Iran’s power throughout the region as the political and ideological lodestar of the “axis of resistance” continues to obstruct the regional policies of the United States and its allies in Syria, the Gulf and elsewhere. But the changes now under way will establish a new and challenging context for old relationships involving not only those alliances associated with Tehran but also those associated with Washington.

Dead enders and those who look forward by looking backward take note. The ripples of detente between Tehran and Washington may well reverberate in places long considered immune to effective diplomacy and cooperation — for example, the role of Hezbollah in Lebanon and even its blood-soaked relationship with Israel. The message of condolence sent by US Secretary of State John Kerry in the wake of the Nov. 19 bombing of the Iranian Embassy in Dahiyeh may be off-putting to many of those steeped in the decadeslong confrontation between Washington and Tehran, but Kerry’s response is indicative of an improvement in US-Iranian relations that will necessarily draw in Hezbollah as well.

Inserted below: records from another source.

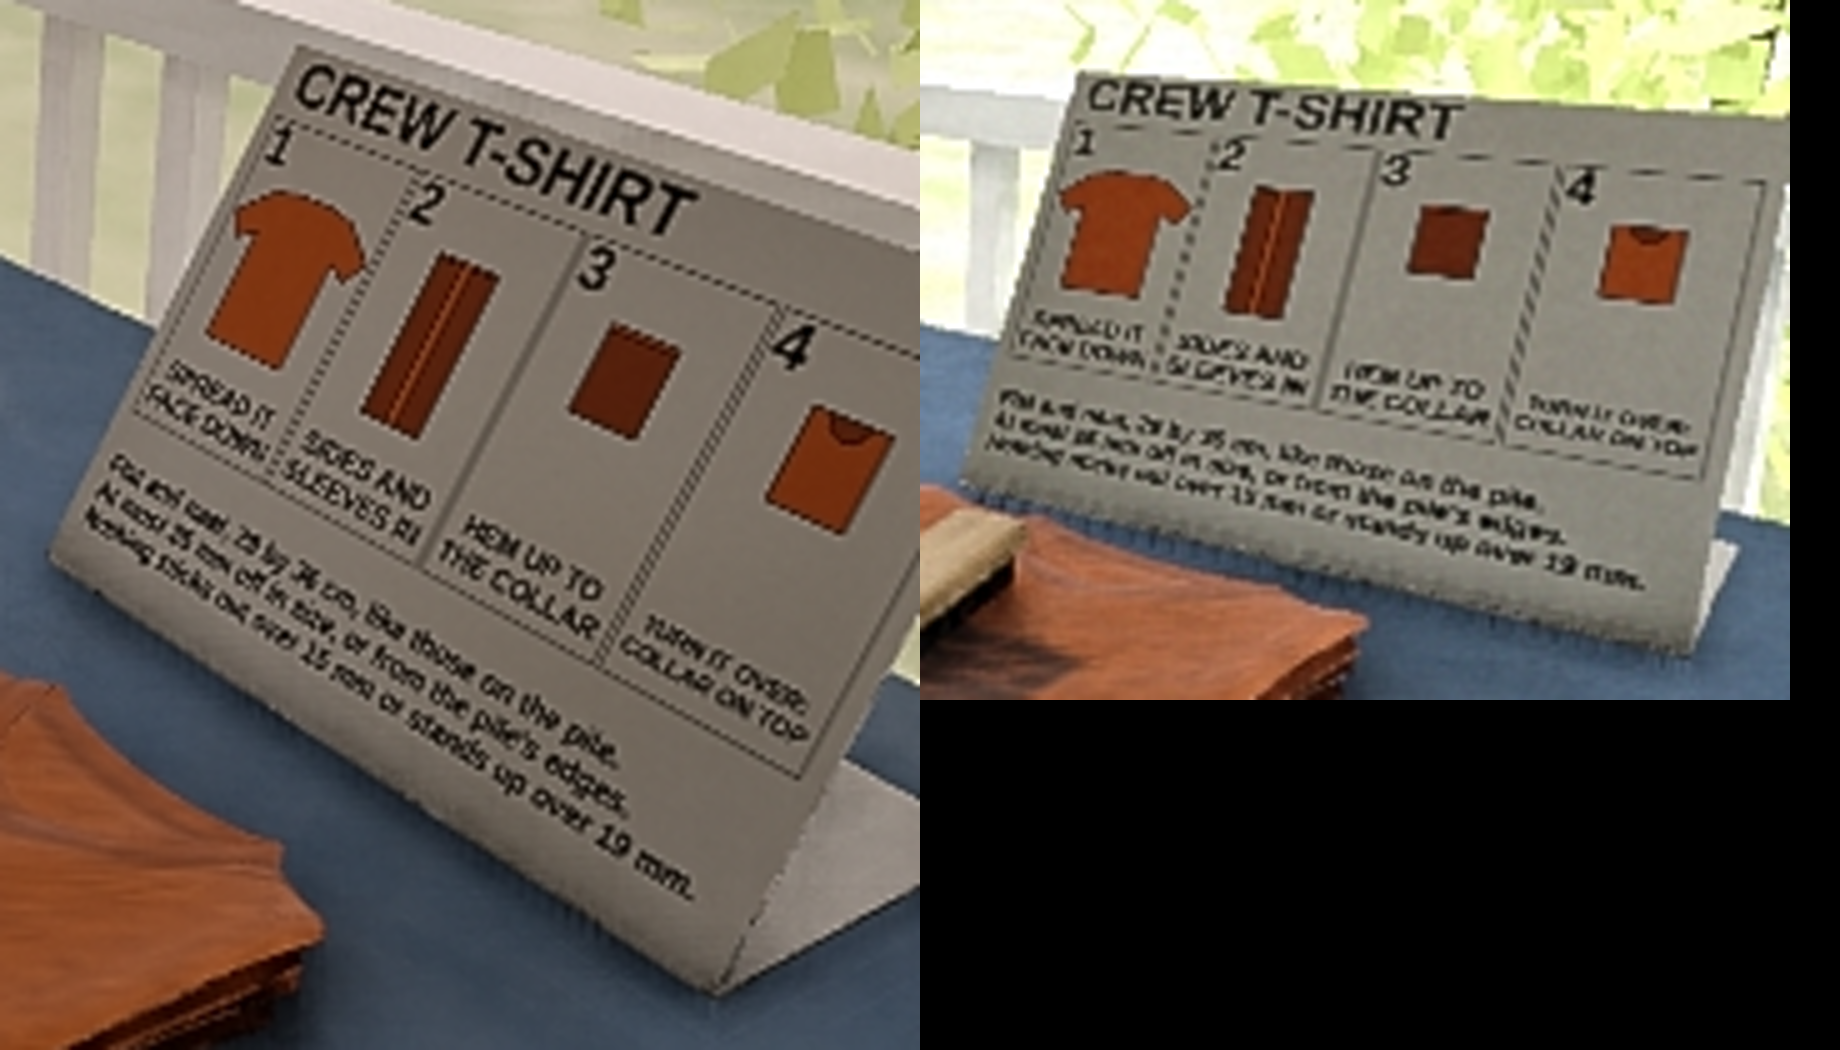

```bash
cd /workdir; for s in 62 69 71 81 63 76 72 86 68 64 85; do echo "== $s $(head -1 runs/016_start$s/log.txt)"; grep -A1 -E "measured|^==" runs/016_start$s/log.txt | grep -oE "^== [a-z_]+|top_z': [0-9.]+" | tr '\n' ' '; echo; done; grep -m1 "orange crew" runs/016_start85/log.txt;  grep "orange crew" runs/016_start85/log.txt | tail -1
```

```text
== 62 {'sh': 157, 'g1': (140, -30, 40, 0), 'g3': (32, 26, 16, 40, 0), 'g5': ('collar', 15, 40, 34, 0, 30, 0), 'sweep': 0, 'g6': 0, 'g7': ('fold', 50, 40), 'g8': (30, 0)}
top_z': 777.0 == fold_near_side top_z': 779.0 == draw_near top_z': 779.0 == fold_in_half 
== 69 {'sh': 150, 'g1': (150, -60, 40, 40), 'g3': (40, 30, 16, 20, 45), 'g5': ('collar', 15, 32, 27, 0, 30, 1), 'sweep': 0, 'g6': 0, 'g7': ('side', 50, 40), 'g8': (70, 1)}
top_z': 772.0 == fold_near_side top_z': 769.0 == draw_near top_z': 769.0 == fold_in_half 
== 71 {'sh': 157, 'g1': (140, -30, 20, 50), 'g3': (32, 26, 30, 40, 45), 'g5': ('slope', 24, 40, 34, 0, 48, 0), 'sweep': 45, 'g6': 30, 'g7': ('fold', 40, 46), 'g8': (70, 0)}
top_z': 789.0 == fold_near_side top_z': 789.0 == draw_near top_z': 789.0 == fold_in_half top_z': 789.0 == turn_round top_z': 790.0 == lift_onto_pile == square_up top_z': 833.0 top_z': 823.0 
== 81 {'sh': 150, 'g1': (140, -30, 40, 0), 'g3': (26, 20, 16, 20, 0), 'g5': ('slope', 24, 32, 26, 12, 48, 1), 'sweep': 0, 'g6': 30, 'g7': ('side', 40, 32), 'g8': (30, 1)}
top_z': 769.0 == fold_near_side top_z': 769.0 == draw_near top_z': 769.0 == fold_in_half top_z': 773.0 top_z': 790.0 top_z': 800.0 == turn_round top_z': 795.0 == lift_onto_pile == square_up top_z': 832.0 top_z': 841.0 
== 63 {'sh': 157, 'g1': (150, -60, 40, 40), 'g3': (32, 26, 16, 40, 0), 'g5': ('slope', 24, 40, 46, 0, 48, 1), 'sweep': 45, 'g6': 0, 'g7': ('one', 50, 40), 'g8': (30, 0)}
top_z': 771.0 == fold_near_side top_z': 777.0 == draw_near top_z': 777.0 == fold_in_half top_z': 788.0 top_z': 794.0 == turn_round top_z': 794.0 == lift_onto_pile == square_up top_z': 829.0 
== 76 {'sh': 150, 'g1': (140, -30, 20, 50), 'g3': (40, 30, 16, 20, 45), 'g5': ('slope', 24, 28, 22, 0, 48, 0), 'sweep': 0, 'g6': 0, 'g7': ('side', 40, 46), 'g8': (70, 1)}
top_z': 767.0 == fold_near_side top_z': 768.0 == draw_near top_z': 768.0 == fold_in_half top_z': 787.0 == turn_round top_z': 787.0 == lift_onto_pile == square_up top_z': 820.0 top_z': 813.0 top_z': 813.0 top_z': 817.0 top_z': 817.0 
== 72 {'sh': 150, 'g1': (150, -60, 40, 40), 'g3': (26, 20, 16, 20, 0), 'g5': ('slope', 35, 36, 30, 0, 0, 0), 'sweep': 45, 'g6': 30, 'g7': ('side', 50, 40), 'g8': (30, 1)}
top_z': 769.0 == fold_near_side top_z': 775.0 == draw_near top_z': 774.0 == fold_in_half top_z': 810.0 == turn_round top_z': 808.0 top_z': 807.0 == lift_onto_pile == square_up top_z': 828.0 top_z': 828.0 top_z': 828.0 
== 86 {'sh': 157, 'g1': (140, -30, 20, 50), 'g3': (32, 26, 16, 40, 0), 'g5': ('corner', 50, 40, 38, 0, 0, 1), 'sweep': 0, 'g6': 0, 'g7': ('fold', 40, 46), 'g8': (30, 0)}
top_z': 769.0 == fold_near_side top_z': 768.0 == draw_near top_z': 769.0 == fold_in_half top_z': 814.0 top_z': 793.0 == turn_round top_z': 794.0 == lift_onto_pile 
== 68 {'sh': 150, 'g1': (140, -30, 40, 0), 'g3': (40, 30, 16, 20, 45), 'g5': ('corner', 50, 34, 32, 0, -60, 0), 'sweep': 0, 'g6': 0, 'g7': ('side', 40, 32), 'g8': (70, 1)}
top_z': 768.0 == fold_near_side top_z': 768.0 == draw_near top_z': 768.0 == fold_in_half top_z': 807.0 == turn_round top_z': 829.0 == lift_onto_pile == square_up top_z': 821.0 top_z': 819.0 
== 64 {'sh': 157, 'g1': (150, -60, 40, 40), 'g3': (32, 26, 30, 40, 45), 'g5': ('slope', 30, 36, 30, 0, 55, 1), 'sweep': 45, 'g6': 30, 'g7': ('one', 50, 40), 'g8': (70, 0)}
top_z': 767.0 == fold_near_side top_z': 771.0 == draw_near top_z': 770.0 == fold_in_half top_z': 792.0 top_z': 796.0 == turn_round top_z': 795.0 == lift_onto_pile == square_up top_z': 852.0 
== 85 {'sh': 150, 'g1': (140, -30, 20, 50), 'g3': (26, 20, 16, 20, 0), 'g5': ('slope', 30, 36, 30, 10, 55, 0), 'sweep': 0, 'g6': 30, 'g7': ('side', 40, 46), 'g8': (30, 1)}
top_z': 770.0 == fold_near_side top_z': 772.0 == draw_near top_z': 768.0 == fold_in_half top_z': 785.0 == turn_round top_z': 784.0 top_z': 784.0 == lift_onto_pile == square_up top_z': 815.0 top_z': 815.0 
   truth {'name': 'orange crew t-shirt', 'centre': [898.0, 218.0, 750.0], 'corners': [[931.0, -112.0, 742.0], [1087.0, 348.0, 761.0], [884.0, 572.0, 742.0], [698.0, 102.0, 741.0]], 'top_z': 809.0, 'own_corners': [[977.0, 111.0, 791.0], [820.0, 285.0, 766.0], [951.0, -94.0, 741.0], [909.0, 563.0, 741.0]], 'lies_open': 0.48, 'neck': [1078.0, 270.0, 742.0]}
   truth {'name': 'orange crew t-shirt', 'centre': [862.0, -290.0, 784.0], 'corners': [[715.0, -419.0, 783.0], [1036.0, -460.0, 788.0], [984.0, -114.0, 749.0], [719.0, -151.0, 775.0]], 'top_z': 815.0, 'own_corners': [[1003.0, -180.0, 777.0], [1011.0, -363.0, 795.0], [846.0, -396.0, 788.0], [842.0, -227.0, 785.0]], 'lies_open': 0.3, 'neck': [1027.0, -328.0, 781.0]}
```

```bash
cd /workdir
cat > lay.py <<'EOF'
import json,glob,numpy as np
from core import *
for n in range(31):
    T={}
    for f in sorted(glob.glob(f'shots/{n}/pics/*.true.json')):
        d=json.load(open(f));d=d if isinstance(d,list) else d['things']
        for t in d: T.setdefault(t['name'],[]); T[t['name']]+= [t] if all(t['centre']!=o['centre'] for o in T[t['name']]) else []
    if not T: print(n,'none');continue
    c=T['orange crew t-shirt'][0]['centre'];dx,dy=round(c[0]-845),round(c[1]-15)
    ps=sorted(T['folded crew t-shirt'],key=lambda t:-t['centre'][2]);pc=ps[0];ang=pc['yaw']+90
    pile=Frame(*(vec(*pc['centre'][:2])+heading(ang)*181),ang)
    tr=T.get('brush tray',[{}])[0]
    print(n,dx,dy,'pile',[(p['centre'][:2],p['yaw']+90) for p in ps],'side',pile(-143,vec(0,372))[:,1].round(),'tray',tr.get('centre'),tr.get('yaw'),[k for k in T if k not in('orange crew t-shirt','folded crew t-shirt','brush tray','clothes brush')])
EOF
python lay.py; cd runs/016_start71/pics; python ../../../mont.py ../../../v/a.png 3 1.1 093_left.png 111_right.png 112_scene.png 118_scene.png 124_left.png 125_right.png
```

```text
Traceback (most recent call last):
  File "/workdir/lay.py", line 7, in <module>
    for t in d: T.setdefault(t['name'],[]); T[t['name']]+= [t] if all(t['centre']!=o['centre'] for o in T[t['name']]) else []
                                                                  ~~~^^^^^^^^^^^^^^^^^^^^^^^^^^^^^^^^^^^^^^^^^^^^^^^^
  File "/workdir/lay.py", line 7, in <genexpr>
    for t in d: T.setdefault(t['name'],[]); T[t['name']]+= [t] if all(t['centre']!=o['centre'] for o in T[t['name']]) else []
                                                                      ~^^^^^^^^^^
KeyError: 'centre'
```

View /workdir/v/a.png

Most of the noise, however, has been coming from Washington’s camp, notably from Israel but also Saudi Arabia, both of which see no reason to tamper with the existing regional rules of the game. It is of more than passing interest that Obama has few champions from within the region for his effort. Indeed, his most vehement opponents are his closest historical allies, who are suspicious of the changes Washington and Tehran are cooking up through secret diplomacy.

It is far more comfortable for Israel and Saudi Arabia to fight to protect the status quo — for Israel, Iran’s isolation, for Saudi Arabia, its desire to roll back Iranian influence in Baghdad and Damascus — than to be the object of decisions made in secrecy by powers greater than themselves. Yet, this is the situation unfolding today with Washington’s efforts to establish detente with Iran. There are options available to these new rejectionists, but they are limited and on the whole counterproductive.

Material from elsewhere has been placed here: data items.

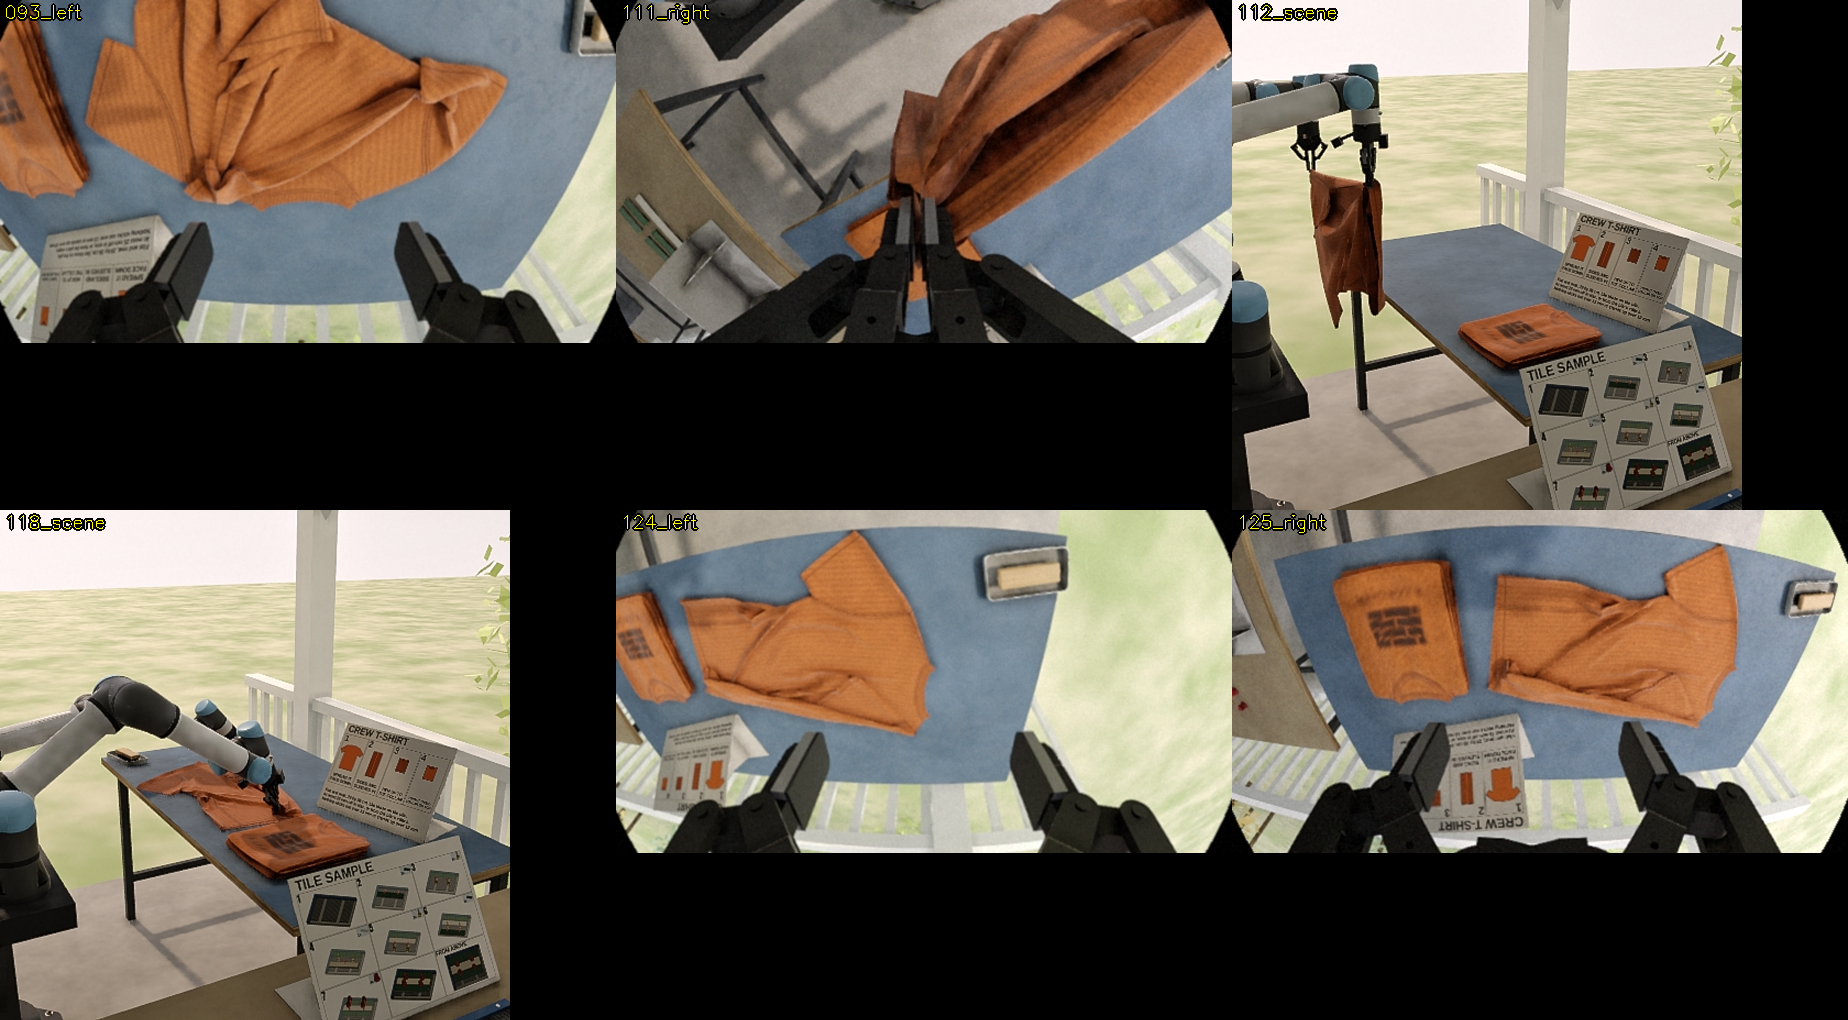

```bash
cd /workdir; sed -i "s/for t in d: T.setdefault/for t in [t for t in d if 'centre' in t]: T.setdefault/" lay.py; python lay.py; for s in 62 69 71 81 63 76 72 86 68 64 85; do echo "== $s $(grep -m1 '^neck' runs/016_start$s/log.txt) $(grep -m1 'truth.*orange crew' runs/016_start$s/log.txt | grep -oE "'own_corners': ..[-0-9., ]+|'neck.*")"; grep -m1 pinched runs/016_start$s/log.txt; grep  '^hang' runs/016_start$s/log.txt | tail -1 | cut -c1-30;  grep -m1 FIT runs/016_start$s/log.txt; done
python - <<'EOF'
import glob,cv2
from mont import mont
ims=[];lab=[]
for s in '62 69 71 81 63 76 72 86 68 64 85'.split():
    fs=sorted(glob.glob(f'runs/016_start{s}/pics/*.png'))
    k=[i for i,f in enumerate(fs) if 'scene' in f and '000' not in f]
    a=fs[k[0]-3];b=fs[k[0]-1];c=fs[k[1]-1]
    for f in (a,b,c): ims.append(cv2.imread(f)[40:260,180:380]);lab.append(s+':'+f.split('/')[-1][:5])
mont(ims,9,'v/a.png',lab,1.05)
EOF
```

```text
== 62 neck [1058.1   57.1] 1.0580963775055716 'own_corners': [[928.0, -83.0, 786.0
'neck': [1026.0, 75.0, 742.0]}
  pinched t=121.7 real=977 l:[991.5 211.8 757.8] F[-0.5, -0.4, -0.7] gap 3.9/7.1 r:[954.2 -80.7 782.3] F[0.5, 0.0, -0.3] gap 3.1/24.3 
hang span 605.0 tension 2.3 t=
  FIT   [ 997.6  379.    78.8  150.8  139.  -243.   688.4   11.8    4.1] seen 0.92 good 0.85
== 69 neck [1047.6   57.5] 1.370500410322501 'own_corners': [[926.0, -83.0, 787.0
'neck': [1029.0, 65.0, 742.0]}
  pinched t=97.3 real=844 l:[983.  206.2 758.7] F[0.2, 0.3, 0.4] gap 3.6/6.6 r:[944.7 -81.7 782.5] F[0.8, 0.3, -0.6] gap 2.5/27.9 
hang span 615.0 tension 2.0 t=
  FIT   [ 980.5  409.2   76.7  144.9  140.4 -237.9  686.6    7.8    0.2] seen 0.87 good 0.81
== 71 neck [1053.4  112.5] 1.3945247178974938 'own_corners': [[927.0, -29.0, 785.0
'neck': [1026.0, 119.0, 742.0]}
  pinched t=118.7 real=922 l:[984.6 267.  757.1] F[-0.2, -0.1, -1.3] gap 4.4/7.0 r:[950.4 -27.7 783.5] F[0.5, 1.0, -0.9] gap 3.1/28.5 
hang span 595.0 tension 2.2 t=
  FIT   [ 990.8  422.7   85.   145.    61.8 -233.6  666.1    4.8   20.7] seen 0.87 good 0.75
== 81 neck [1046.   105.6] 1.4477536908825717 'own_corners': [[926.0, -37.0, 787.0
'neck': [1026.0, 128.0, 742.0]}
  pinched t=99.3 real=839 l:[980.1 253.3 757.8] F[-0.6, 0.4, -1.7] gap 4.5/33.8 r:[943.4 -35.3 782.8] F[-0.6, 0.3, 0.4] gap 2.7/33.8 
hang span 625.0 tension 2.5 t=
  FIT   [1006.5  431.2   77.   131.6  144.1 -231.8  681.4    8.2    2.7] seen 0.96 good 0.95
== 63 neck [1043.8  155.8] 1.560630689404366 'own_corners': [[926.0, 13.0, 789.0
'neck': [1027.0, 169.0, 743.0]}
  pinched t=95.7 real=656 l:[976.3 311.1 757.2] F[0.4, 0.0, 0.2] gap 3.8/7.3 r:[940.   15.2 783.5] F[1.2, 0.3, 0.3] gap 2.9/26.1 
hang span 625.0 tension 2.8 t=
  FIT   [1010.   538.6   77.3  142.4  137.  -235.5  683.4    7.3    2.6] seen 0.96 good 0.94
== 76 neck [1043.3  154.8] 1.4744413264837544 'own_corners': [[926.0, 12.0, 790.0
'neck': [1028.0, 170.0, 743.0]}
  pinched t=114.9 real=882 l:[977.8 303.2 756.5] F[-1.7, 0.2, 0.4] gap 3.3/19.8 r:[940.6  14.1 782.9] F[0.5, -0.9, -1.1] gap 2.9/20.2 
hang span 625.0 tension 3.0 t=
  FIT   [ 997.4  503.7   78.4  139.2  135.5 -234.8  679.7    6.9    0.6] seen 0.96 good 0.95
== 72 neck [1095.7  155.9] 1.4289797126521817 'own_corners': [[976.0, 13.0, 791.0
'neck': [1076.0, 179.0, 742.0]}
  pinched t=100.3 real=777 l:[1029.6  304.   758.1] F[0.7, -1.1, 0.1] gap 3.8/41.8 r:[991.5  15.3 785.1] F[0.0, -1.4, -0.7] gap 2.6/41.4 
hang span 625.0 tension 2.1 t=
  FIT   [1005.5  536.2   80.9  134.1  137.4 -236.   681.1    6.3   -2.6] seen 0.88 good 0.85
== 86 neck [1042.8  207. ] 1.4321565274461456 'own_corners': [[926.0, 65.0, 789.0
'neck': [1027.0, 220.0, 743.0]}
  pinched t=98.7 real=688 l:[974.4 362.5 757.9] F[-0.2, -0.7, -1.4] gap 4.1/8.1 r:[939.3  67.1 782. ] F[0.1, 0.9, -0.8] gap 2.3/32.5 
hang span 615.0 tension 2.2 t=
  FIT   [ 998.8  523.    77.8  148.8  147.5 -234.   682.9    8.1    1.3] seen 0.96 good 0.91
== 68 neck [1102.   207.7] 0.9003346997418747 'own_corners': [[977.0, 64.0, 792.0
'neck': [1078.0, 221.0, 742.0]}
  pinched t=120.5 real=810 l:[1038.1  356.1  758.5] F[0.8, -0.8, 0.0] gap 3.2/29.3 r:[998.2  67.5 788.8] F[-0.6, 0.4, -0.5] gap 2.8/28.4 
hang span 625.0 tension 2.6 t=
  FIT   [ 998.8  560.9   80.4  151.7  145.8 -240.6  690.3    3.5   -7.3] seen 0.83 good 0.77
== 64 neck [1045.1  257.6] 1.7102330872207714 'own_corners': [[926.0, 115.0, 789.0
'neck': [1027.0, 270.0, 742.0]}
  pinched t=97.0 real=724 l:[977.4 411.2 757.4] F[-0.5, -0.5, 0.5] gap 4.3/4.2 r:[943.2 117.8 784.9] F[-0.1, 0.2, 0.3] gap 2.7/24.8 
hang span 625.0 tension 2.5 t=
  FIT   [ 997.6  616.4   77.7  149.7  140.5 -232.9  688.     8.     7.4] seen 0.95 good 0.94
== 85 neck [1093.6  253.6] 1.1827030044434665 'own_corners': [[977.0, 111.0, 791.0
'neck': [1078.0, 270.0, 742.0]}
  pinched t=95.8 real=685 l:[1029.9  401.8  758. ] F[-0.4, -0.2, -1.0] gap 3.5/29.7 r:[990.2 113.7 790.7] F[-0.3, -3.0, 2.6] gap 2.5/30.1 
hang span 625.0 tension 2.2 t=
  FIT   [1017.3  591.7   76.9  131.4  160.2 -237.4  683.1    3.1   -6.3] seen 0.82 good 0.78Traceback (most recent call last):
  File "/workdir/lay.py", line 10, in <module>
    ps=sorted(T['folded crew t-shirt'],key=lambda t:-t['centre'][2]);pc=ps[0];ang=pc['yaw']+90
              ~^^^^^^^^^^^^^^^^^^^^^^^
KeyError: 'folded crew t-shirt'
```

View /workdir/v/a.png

Saudi Arabia in particular has been in this uncomfortable position before, when it unsuccessfully lobbied President George W. Bush not to topple Iraqi leader Saddam Hussein. The remedy Obama is offering them today — a recasting of the axis of evil — is no less unwelcome. The ability, however, to torpedo a diplomatic initiative that enjoys unprecedented international and domestic US support is slim, and the price of “success” — undermining the power of the president to define and secure US national interests — is not worth paying.

It is almost certainly the case that the architects of this detente, focused as they must be on making certain but incremental progress on technically challenging negotiations, have themselves yet to fathom its broader implications. Changing the nuclear equation with Iran will prompt other changes, necessarily affecting friends as well as traditional foes. To borrow an analogy, Obama promises that if US allies like their current relations with Washington, they will not be forced to change anything if a deal with Iran is adopted. A basic change in the plan will, however, affect everything, including Washington's relations with allies in Israel, the Gulf and elsewhere. Obama, no less than others, must begin to think about how the region should look after the nuclear file with Iran is sorted, rather than reflexively making promises that he cannot, and will not want to, keep.

There is no certainty that Obama's effort to remake the Middle East will fare better than Bush's orgy of destruction in Iraq. There are powerful interests being challenged by the US-Iranian rapprochement, and there is no reason to believe that they will not try to force the fledgling Obama-Khamenei axis to fail. Regardless, there is every reason to think or to hope that such efforts will come up short.

After missteps on Syria that still threaten a future similar to Iraq's, Obama is establishing another policy trajectory. He aspires to build, not to destroy, in the best case restoring the idea of Syria, making a deal with Iran that leaves the region more — rather than less — secure and establishing a foundation for mutual security and a reduction in regional tensions.